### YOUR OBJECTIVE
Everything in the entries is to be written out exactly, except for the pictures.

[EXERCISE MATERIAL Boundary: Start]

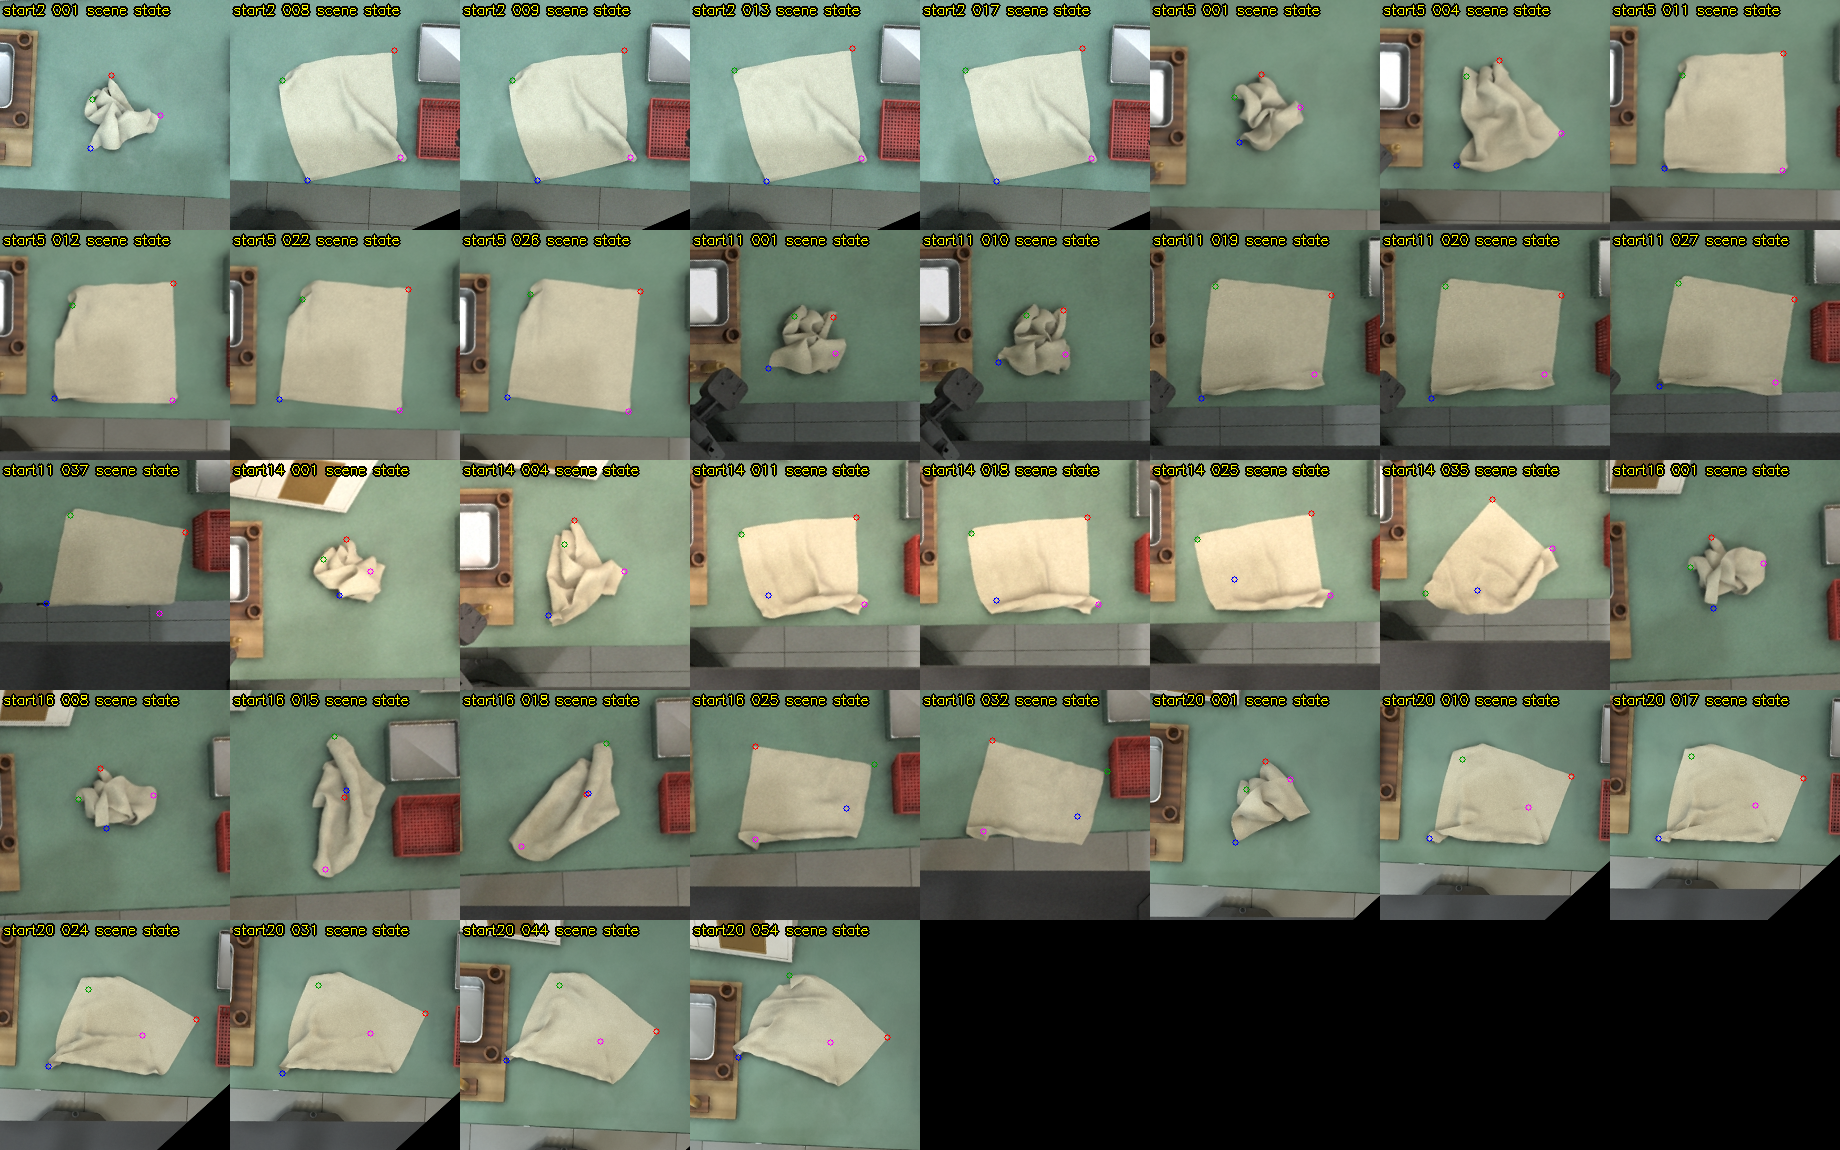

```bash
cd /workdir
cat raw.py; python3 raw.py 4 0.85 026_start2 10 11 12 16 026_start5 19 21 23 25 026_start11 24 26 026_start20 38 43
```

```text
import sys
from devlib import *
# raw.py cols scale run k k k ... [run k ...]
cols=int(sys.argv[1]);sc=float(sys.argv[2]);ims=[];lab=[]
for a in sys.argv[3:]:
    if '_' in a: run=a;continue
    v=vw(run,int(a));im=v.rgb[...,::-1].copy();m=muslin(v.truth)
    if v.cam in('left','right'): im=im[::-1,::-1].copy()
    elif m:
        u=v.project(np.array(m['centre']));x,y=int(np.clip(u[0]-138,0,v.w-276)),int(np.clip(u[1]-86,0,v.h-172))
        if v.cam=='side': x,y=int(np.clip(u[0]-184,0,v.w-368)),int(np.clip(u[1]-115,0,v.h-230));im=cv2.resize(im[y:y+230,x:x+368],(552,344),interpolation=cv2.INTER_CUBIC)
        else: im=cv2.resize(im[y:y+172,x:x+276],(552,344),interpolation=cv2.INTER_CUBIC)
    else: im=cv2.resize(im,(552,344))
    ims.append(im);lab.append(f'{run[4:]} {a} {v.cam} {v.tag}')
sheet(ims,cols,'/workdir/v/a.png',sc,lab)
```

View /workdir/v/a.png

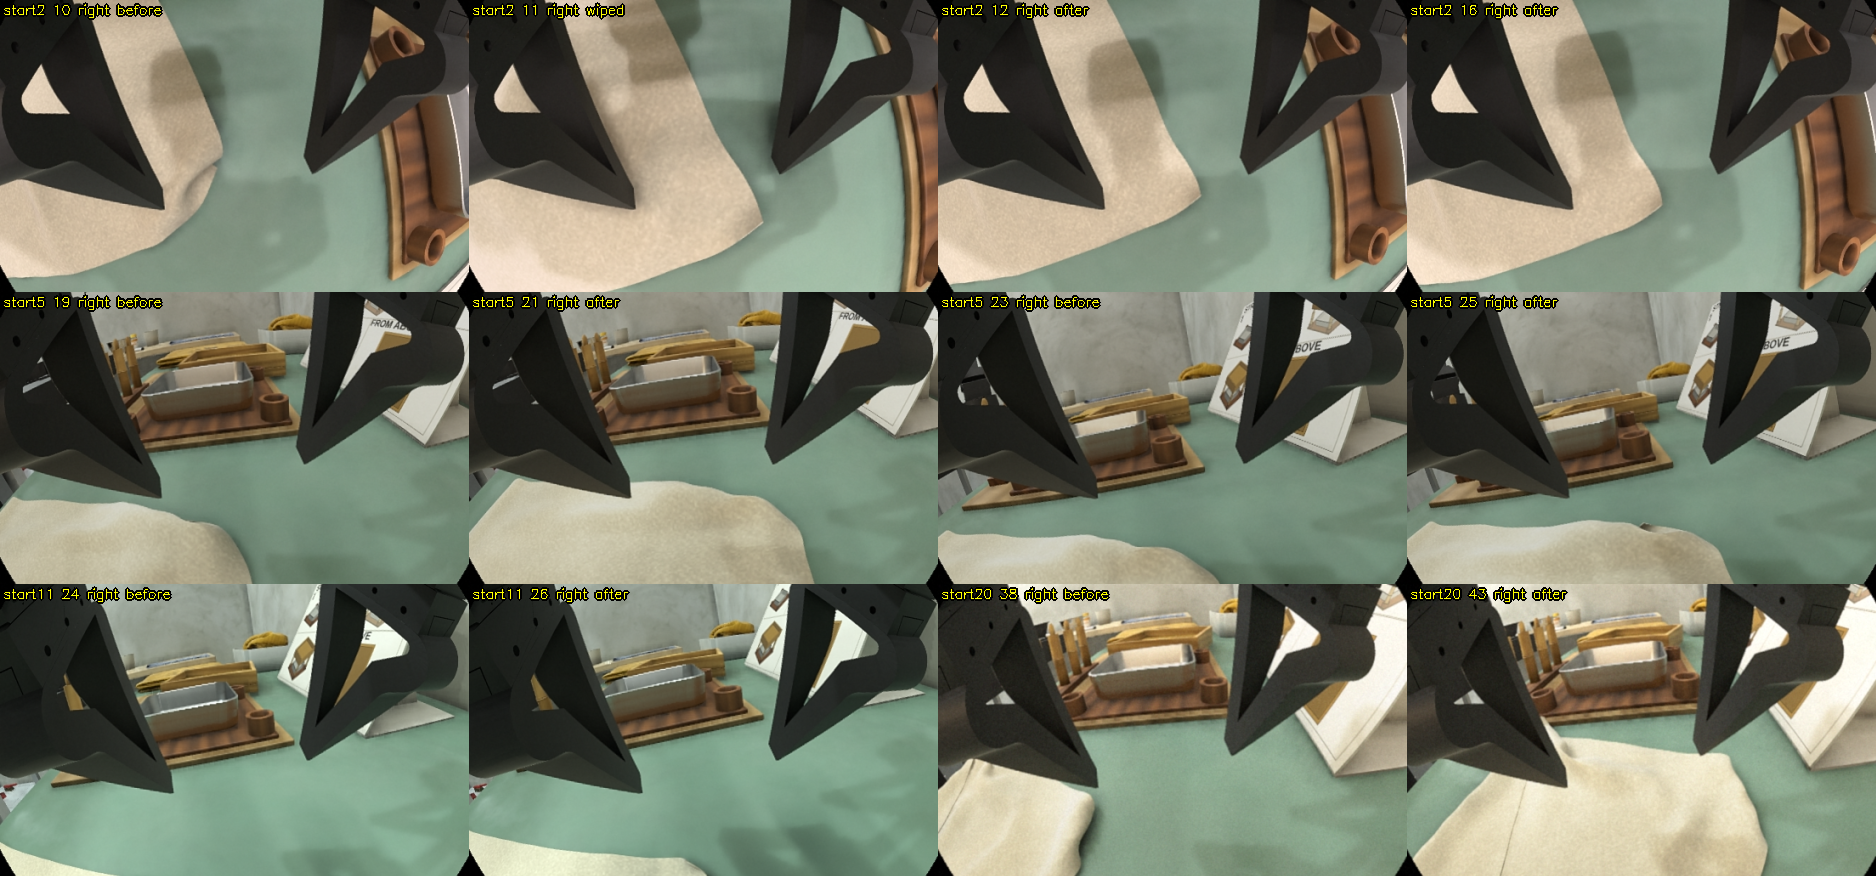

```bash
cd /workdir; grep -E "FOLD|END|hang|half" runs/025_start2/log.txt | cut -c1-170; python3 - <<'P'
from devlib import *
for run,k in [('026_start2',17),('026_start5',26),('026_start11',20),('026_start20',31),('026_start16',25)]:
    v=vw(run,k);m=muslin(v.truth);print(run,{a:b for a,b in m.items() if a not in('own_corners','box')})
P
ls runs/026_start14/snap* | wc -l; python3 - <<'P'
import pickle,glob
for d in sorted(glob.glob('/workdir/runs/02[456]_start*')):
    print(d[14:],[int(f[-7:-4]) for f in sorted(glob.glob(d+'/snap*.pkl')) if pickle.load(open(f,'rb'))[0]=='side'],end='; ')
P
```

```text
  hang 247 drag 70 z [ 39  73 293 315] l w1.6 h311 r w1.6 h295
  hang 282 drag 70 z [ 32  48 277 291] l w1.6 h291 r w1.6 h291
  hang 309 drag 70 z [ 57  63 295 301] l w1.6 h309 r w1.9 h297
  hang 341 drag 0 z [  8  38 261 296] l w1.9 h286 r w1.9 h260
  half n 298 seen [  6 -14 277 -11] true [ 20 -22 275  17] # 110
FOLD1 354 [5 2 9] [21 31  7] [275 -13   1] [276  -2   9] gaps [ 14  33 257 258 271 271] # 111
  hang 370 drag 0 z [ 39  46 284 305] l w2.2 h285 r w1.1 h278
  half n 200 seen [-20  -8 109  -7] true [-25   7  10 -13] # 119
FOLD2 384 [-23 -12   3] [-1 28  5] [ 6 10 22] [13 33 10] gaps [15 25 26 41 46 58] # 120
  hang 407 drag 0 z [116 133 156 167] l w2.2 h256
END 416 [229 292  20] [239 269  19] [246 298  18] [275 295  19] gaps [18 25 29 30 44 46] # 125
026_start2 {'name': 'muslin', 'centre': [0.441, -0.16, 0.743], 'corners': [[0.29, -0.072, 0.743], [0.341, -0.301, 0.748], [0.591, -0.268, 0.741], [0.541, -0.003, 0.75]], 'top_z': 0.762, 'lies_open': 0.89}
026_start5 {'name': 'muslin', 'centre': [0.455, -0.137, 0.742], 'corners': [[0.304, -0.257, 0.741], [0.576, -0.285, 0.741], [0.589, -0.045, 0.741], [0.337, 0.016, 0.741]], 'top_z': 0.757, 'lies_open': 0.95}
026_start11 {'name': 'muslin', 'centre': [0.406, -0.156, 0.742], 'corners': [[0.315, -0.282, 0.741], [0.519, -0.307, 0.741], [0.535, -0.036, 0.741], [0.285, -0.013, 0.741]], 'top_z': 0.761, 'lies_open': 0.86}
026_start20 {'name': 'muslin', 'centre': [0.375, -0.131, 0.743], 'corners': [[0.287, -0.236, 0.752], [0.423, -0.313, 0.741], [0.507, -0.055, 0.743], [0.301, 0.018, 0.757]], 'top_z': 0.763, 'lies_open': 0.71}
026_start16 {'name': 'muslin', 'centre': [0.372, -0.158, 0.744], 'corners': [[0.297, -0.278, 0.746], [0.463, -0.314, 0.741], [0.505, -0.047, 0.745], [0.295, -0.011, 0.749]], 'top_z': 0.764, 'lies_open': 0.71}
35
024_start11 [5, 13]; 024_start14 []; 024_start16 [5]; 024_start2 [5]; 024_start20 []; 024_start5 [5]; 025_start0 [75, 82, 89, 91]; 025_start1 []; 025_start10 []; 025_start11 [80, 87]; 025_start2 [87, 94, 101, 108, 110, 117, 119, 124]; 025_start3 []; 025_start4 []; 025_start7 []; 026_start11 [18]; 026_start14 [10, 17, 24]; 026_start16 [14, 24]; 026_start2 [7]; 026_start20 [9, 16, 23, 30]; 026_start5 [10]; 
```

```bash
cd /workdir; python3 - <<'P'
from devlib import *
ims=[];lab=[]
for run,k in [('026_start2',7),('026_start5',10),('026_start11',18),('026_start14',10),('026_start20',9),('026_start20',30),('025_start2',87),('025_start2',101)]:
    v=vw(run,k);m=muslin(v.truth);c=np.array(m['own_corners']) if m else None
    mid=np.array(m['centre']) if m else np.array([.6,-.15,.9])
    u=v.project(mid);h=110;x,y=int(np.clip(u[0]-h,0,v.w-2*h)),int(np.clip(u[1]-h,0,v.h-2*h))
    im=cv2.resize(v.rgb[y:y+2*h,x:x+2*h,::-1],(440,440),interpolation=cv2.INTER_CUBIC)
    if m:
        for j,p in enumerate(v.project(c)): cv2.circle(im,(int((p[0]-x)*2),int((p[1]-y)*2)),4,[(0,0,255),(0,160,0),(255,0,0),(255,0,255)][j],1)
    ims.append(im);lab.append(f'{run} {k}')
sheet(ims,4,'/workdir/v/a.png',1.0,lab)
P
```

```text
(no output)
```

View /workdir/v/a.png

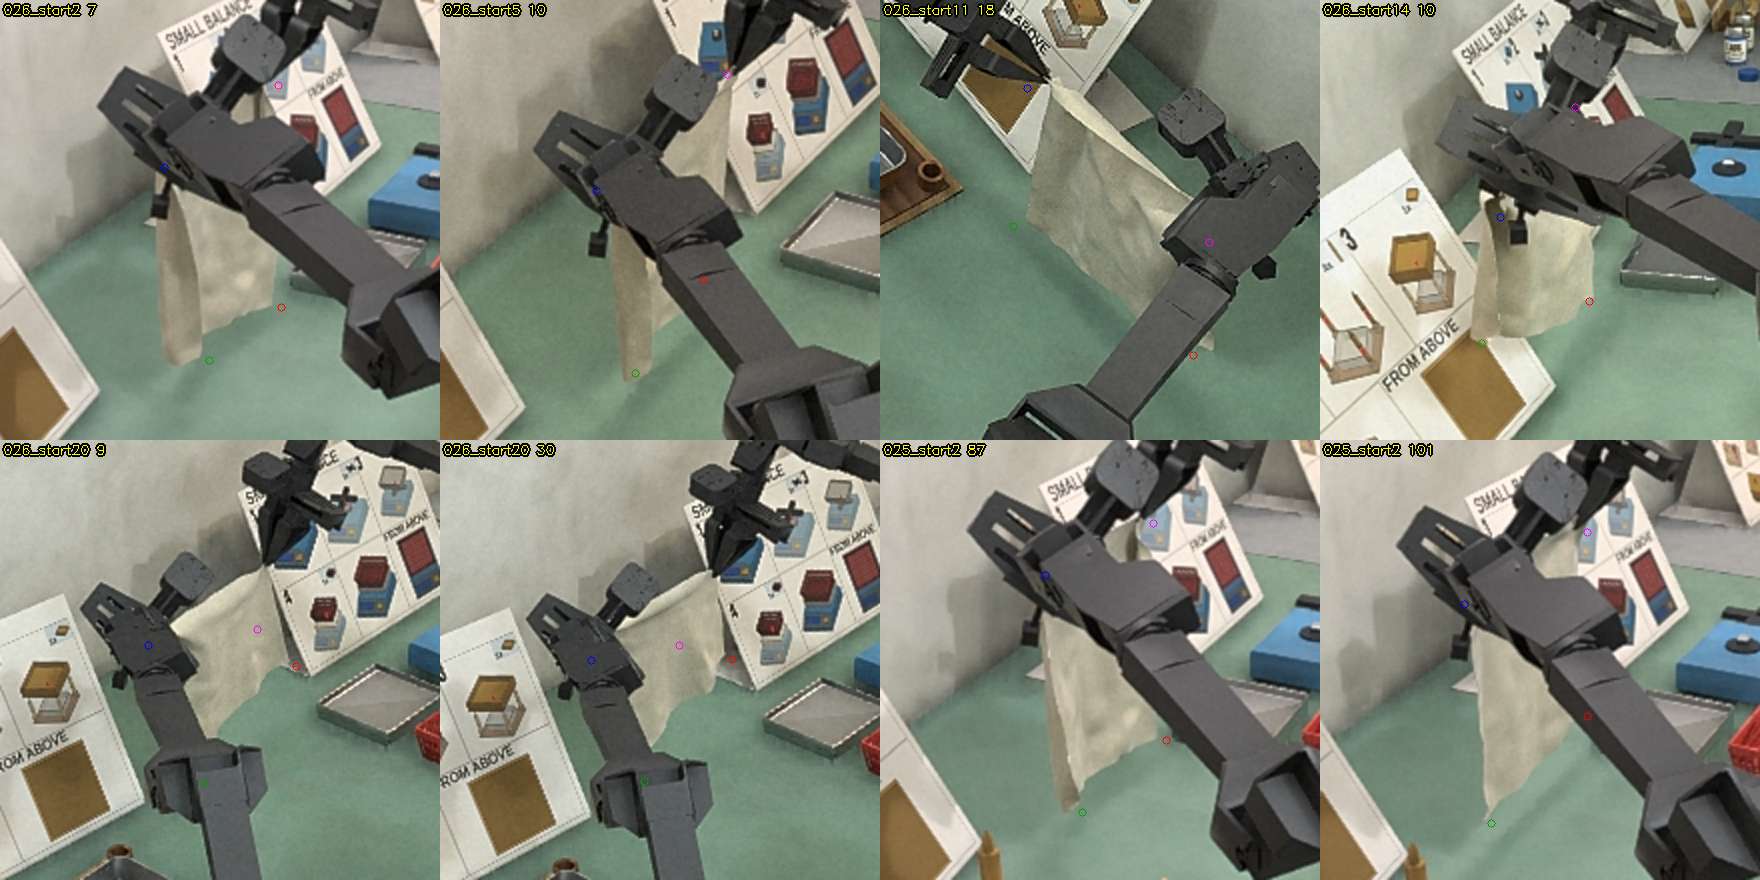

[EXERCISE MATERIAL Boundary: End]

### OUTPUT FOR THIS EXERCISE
```bash
cd /workdir
cat raw.py; python3 raw.py 4 0.85 026_start2 10 11 12 16 026_start5 19 21 23 25 026_start11 24 26 026_start20 38 43
```

```text
import sys
from devlib import *
# raw.py cols scale run k k k ... [run k ...]
cols=int(sys.argv[1]);sc=float(sys.argv[2]);ims=[];lab=[]
for a in sys.argv[3:]:
    if '_' in a: run=a;continue
    v=vw(run,int(a));im=v.rgb[...,::-1].copy();m=muslin(v.truth)
    if v.cam in('left','right'): im=im[::-1,::-1].copy()
    elif m:
        u=v.project(np.array(m['centre']));x,y=int(np.clip(u[0]-138,0,v.w-276)),int(np.clip(u[1]-86,0,v.h-172))
        if v.cam=='side': x,y=int(np.clip(u[0]-184,0,v.w-368)),int(np.clip(u[1]-115,0,v.h-230));im=cv2.resize(im[y:y+230,x:x+368],(552,344),interpolation=cv2.INTER_CUBIC)
        else: im=cv2.resize(im[y:y+172,x:x+276],(552,344),interpolation=cv2.INTER_CUBIC)
    else: im=cv2.resize(im,(552,344))
    ims.append(im);lab.append(f'{run[4:]} {a} {v.cam} {v.tag}')
sheet(ims,cols,'/workdir/v/a.png',sc,lab)
```

View /workdir/v/a.png


```bash
cd /workdir; grep -E "FOLD|END|hang|half" runs/025_start2/log.txt | cut -c1-170; python3 - <<'P'
from devlib import *
for run,k in [('026_start2',17),('026_start5',26),('026_start11',20),('026_start20',31),('026_start16',25)]:
    v=vw(run,k);m=muslin(v.truth);print(run,{a:b for a,b in m.items() if a not in('own_corners','box')})
P
ls runs/026_start14/snap* | wc -l; python3 - <<'P'
import pickle,glob
for d in sorted(glob.glob('/workdir/runs/02[456]_start*')):
    print(d[14:],[int(f[-7:-4]) for f in sorted(glob.glob(d+'/snap*.pkl')) if pickle.load(open(f,'rb'))[0]=='side'],end='; ')
P
```

```text
  hang 247 drag 70 z [ 39  73 293 315] l w1.6 h311 r w1.6 h295
  hang 282 drag 70 z [ 32  48 277 291] l w1.6 h291 r w1.6 h291
  hang 309 drag 70 z [ 57  63 295 301] l w1.6 h309 r w1.9 h297
  hang 341 drag 0 z [  8  38 261 296] l w1.9 h286 r w1.9 h260
  half n 298 seen [  6 -14 277 -11] true [ 20 -22 275  17] # 110
FOLD1 354 [5 2 9] [21 31  7] [275 -13   1] [276  -2   9] gaps [ 14  33 257 258 271 271] # 111
  hang 370 drag 0 z [ 39  46 284 305] l w2.2 h285 r w1.1 h278
  half n 200 seen [-20  -8 109  -7] true [-25   7  10 -13] # 119
FOLD2 384 [-23 -12   3] [-1 28  5] [ 6 10 22] [13 33 10] gaps [15 25 26 41 46 58] # 120
  hang 407 drag 0 z [116 133 156 167] l w2.2 h256
END 416 [229 292  20] [239 269  19] [246 298  18] [275 295  19] gaps [18 25 29 30 44 46] # 125
026_start2 {'name': 'muslin', 'centre': [0.441, -0.16, 0.743], 'corners': [[0.29, -0.072, 0.743], [0.341, -0.301, 0.748], [0.591, -0.268, 0.741], [0.541, -0.003, 0.75]], 'top_z': 0.762, 'lies_open': 0.89}
026_start5 {'name': 'muslin', 'centre': [0.455, -0.137, 0.742], 'corners': [[0.304, -0.257, 0.741], [0.576, -0.285, 0.741], [0.589, -0.045, 0.741], [0.337, 0.016, 0.741]], 'top_z': 0.757, 'lies_open': 0.95}
026_start11 {'name': 'muslin', 'centre': [0.406, -0.156, 0.742], 'corners': [[0.315, -0.282, 0.741], [0.519, -0.307, 0.741], [0.535, -0.036, 0.741], [0.285, -0.013, 0.741]], 'top_z': 0.761, 'lies_open': 0.86}
026_start20 {'name': 'muslin', 'centre': [0.375, -0.131, 0.743], 'corners': [[0.287, -0.236, 0.752], [0.423, -0.313, 0.741], [0.507, -0.055, 0.743], [0.301, 0.018, 0.757]], 'top_z': 0.763, 'lies_open': 0.71}
026_start16 {'name': 'muslin', 'centre': [0.372, -0.158, 0.744], 'corners': [[0.297, -0.278, 0.746], [0.463, -0.314, 0.741], [0.505, -0.047, 0.745], [0.295, -0.011, 0.749]], 'top_z': 0.764, 'lies_open': 0.71}
35
024_start11 [5, 13]; 024_start14 []; 024_start16 [5]; 024_start2 [5]; 024_start20 []; 024_start5 [5]; 025_start0 [75, 82, 89, 91]; 025_start1 []; 025_start10 []; 025_start11 [80, 87]; 025_start2 [87, 94, 101, 108, 110, 117, 119, 124]; 025_start3 []; 025_start4 []; 025_start7 []; 026_start11 [18]; 026_start14 [10, 17, 24]; 026_start16 [14, 24]; 026_start2 [7]; 026_start20 [9, 16, 23, 30]; 026_start5 [10]; 
```

```bash
cd /workdir; python3 - <<'P'
from devlib import *
ims=[];lab=[]
for run,k in [('026_start2',7),('026_start5',10),('026_start11',18),('026_start14',10),('026_start20',9),('026_start20',30),('025_start2',87),('025_start2',101)]:
    v=vw(run,k);m=muslin(v.truth);c=np.array(m['own_corners']) if m else None
    mid=np.array(m['centre']) if m else np.array([.6,-.15,.9])
    u=v.project(mid);h=110;x,y=int(np.clip(u[0]-h,0,v.w-2*h)),int(np.clip(u[1]-h,0,v.h-2*h))
    im=cv2.resize(v.rgb[y:y+2*h,x:x+2*h,::-1],(440,440),interpolation=cv2.INTER_CUBIC)
    if m:
        for j,p in enumerate(v.project(c)): cv2.circle(im,(int((p[0]-x)*2),int((p[1]-y)*2)),4,[(0,0,255),(0,160,0),(255,0,0),(255,0,255)][j],1)
    ims.append(im);lab.append(f'{run} {k}')
sheet(ims,4,'/workdir/v/a.png',1.0,lab)
P
```

```text
(no output)
```

View /workdir/v/a.png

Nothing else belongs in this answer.